Mr. Long was a senior group executive with IBM and Motorola for over 20 years. Earlier in his career he was involved in Sales, Marketing & Service of computing and network communications solutions across an extensive array of industries. He subsequently held senior positions, which included: VP & General Manager, Four Phase (Canada); Vice President Operations, Motorola (MISL - Canada); Vice President Engineering & Officer, Motorola (Codex - USA).

After a career with Fortune 500 corporations, he became a senior officer of Cambex, a highly successful high tech start-up and public company (Nasdaq: CBEX), where he spearheaded global expansion as Executive VP & General Manager.

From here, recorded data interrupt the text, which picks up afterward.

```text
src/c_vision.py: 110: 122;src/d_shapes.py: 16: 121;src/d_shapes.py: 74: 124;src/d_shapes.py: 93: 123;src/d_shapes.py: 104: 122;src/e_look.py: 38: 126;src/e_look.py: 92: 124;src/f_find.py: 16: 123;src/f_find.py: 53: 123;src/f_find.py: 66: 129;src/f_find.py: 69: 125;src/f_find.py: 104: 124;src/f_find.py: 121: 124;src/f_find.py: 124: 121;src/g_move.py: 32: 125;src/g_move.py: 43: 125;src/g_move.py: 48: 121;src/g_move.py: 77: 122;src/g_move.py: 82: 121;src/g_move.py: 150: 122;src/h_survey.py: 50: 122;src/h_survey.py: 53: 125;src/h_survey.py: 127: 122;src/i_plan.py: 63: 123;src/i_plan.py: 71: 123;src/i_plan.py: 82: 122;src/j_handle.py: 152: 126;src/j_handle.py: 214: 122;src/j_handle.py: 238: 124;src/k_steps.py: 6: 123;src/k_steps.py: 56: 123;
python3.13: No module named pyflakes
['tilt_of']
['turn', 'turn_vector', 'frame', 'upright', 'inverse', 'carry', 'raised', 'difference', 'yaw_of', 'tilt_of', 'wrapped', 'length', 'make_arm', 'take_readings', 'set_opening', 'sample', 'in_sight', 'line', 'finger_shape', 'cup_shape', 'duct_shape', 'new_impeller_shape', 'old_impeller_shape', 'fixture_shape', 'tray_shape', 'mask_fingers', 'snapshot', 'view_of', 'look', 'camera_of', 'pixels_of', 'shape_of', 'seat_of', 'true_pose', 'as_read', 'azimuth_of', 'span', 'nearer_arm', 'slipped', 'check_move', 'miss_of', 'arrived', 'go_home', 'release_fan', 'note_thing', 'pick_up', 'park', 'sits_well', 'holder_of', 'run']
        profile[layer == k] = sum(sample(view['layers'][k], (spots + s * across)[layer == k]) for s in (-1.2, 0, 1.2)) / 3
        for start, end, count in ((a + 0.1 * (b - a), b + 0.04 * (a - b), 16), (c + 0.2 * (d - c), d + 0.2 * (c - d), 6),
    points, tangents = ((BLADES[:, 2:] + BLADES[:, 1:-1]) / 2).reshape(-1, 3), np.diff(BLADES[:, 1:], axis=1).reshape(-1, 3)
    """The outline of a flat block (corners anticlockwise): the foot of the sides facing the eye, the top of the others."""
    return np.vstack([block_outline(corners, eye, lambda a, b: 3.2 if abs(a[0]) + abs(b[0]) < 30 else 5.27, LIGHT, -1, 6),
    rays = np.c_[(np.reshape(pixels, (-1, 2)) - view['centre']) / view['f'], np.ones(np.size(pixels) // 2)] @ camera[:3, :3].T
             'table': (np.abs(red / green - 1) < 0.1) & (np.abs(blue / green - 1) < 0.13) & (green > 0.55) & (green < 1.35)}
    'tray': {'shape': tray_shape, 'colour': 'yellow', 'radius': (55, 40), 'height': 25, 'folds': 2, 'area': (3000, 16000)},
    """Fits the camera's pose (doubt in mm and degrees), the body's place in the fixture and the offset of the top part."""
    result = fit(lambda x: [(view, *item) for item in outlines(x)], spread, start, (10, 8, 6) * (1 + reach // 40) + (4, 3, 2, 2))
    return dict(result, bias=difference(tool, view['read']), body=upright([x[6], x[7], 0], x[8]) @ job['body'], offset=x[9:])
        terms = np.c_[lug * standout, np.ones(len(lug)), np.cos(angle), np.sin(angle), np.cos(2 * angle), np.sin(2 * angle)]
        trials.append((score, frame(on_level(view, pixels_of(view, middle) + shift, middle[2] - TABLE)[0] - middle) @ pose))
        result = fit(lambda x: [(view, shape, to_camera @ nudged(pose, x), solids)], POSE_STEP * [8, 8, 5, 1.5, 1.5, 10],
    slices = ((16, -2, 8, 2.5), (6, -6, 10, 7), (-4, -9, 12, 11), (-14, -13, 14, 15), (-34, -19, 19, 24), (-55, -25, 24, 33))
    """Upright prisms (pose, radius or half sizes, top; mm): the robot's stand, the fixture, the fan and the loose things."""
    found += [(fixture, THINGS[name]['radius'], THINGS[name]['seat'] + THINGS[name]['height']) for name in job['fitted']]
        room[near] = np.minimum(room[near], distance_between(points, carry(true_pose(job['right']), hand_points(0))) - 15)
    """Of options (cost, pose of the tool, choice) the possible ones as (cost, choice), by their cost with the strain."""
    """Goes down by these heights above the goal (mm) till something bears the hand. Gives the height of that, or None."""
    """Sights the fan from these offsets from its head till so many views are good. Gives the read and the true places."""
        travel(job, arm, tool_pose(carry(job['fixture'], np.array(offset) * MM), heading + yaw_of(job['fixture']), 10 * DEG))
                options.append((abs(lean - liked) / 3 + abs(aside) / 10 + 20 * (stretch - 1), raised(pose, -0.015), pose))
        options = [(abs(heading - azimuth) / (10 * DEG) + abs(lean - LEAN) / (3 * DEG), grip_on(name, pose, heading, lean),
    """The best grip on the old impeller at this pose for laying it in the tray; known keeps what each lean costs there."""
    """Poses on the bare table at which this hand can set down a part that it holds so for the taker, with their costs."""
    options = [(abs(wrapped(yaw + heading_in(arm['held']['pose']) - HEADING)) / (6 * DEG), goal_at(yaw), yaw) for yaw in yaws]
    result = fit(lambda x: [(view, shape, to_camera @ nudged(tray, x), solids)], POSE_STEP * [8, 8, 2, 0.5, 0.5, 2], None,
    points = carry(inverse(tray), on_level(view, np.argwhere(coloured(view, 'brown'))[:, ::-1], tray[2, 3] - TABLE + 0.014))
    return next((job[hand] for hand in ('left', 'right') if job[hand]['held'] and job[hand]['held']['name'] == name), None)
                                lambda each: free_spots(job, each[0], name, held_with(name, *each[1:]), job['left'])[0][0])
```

In 1995, he founded the LCM Groupe in Paris, France to specialize in the rapidly emerging Internet Venture Capital and Private Equity industry. A focus in the technology research field of Chaos Theory and Mandelbrot Generators lead in the early 2000's to the development of advanced Technical Analysis and Market Analytics platforms. The LCM Groupe is a recognized source for the most advanced technical analysis techniques employed in market trading pattern recognition.

Mr. Long presently resides in Boston, Massachusetts, continuing the expansion of the LCM Groupe's International Private Equity opportunities in addition to their core financial market trading platforms expertise. GordonTLong.com is a wholly owned operating unit of the LCM Groupe.

Gordon T. Long is a graduate Engineer, University of Waterloo (Canada) in Thermodynamics-Fluid Mechanics (Aerodynamics). On graduation from an intensive 5 year specialized Co-operative Engineering program he pursued graduate business studies at the prestigious Ivy Business School, University of Western Ontario (Canada) on a Northern & Central Gas Corporation Scholarship. He was subsequently selected to attend advanced one year training with the IBM Corporation in New York prior to starting his career with IBM.

Gordon T Long is not a registered advisor and does not give investment advice. His comments are an expression of opinion only and should not be construed in any manner whatsoever as recommendations to buy or sell a stock, option, future, bond, commodity or any other financial instrument at any time. While he believes his statements to be true, they always depend on the reliability of his own credible sources. Of course, he recommends that you consult with a qualified investment advisor, one licensed by appropriate regulatory agencies in your legal jurisdiction, before making any investment decisions, and barring that, we encourage you confirm the facts on your own before making important investment commitments.